« Les larmes sont des perles d’émotion », par Isabelle Joly

Billet invité.

Il est quatre heures du matin. Elle est petite, sept ans, peut-être huit. Elle se cache sous les draps, elle a encore pissé au lit. Elle sait que sa grand-mère va arriver, va commencer par la frapper, la sortir du lit, lui faire rassembler ses draps. La traîner au bord de la mer.

Il fait nuit noire et elle est dans l’eau, sa grand-mère lui enfonce la tête dans la mer, en martelant: « Tu vas arrêter de pisser au lit, tu vas arrêter de pisser au lit ». Elle suffoque, elle va se noyer, sa grand-mère la ramène à la surface, elle avale une goulée d’air, elle a peur, elle a froid, il fait si noir, elle ne voit rien, elle veut mourir, elle va mourir.

Elle a maintenant 27 ans, elle est venue de son pays lointain chercher une vie meilleure. Elle raconte ses bribes d’enfance à un petit garçon qu’elle ne connaît pas, et à sa nouvelle amie, qui l’écoutent bouleversés et le souffle suspendu.

Des histoires comme celle-là, elle en a plein sa besace d’immigrante.

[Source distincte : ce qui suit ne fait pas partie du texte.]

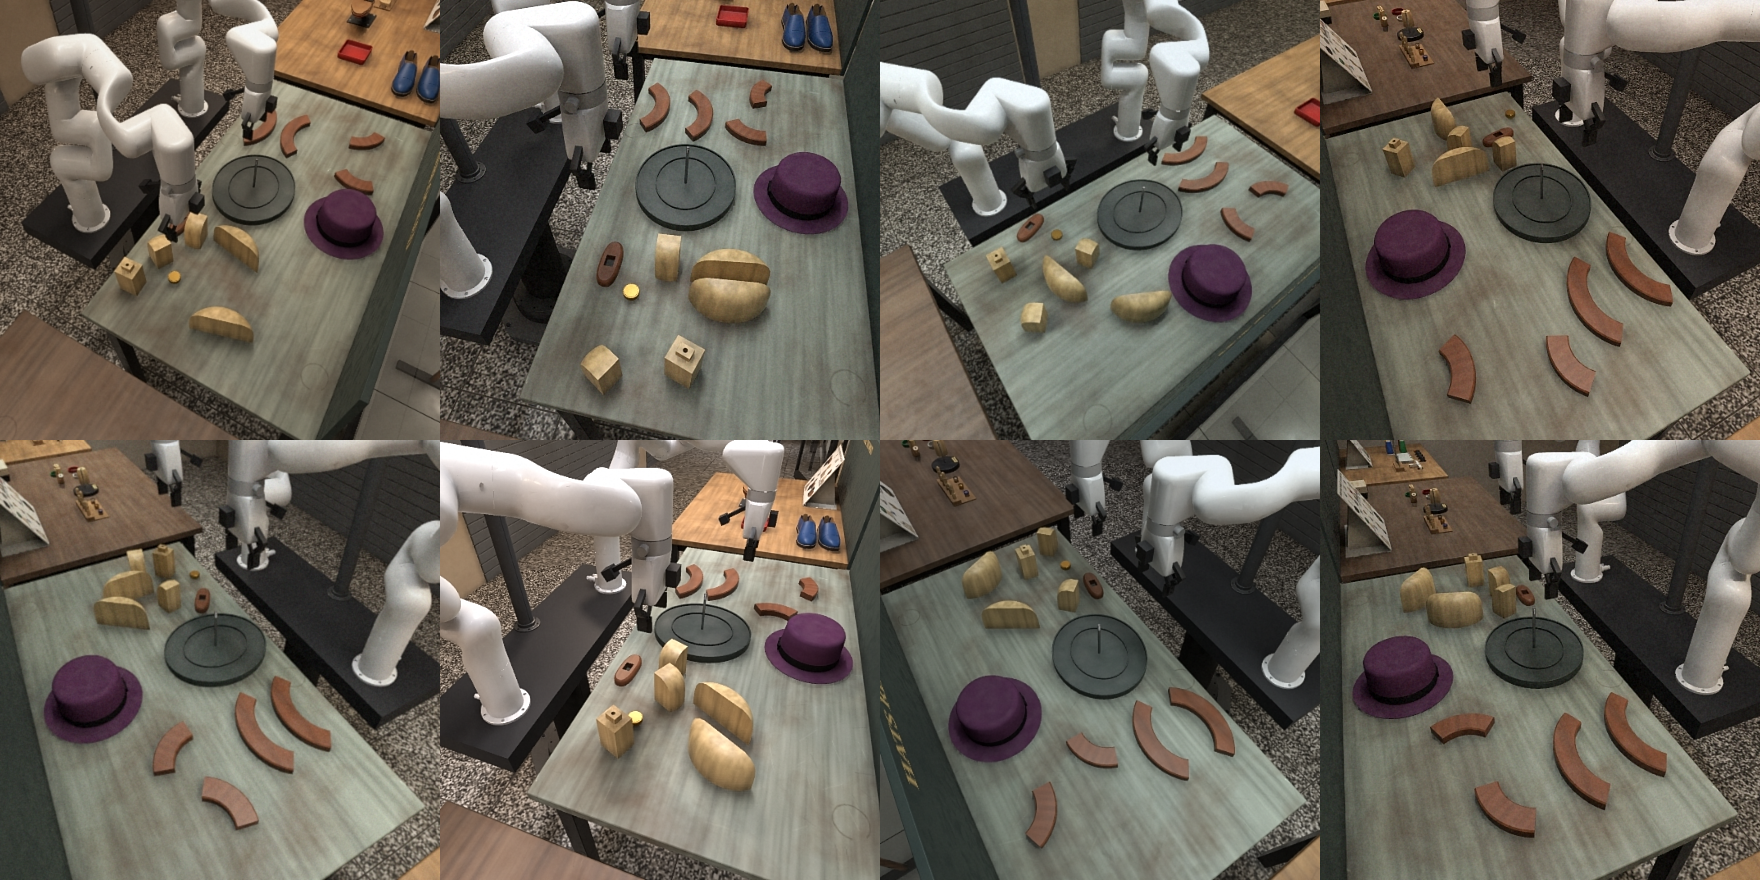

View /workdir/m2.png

Enfance solitaire, dure, rythmée par les coups, car si on lui interdit de jouer, elle jouera quand même. Jouer c’est sa vie, elle en paiera le prix, mais elle tiendra bon.

Cette énergie qu’elle a déployée pour survivre à son enfance lui servira de carburant pour avancer dans les difficultés à se faire sa place dans ce pays d’accueil, la France.

Elle a laissé au pays sa mère et son petit garçon. Elle espérait le faire venir, cela fait maintenant sept ans qu’elle ne l’a pas vu. Sa nouvelle amie lui donne des cours de français. Un jour elle lui demande de l’aider à écrire une lettre à son petit garçon, qui apprend le français à l’école.

Les mots qu’elle veut dire, elle les connaît, elle ne sait pas les écrire. Et à deux, elles trouvent comment dire l’amour d’une maman qui s’excuse auprès de son petit de n’avoir pu encore le faire venir. A la fin, une larme coule sur les joues des deux femmes. Les larmes sont des perles d’émotion.

Si elle n’a jamais voulu d’enfant, l’amie vient d’en trouver une d’adoption. Une fille géniale dont elle reconnaît la filiation spirituelle dans les réflexions qu’elle fait, dans le bon sens qu’elle déploie, dans les valeurs qu’elle défend malgré son enfance destructrice. 

La vie vous offre ce que vous avez refusé par peur de faire du mal. D’autres se chargent de les faire venir au monde, de leur imposer les épreuves qu’ils traversent, de leur forger leur caractère, et vous, vous n’avez qu’à accepter le cadeau, un être courageux qui y va malgré tout et vous apprend la vie.

Un cadeau de fête des mères à votre âge, vous qui n’en avez jamais reçu, ça vous montre que rien n’est impossible dans ce monde. Et c’est une boîte de chocolats en forme de coeur. Des chocolats qui fondent dans la bouche, et qui n’ont jamais été meilleurs.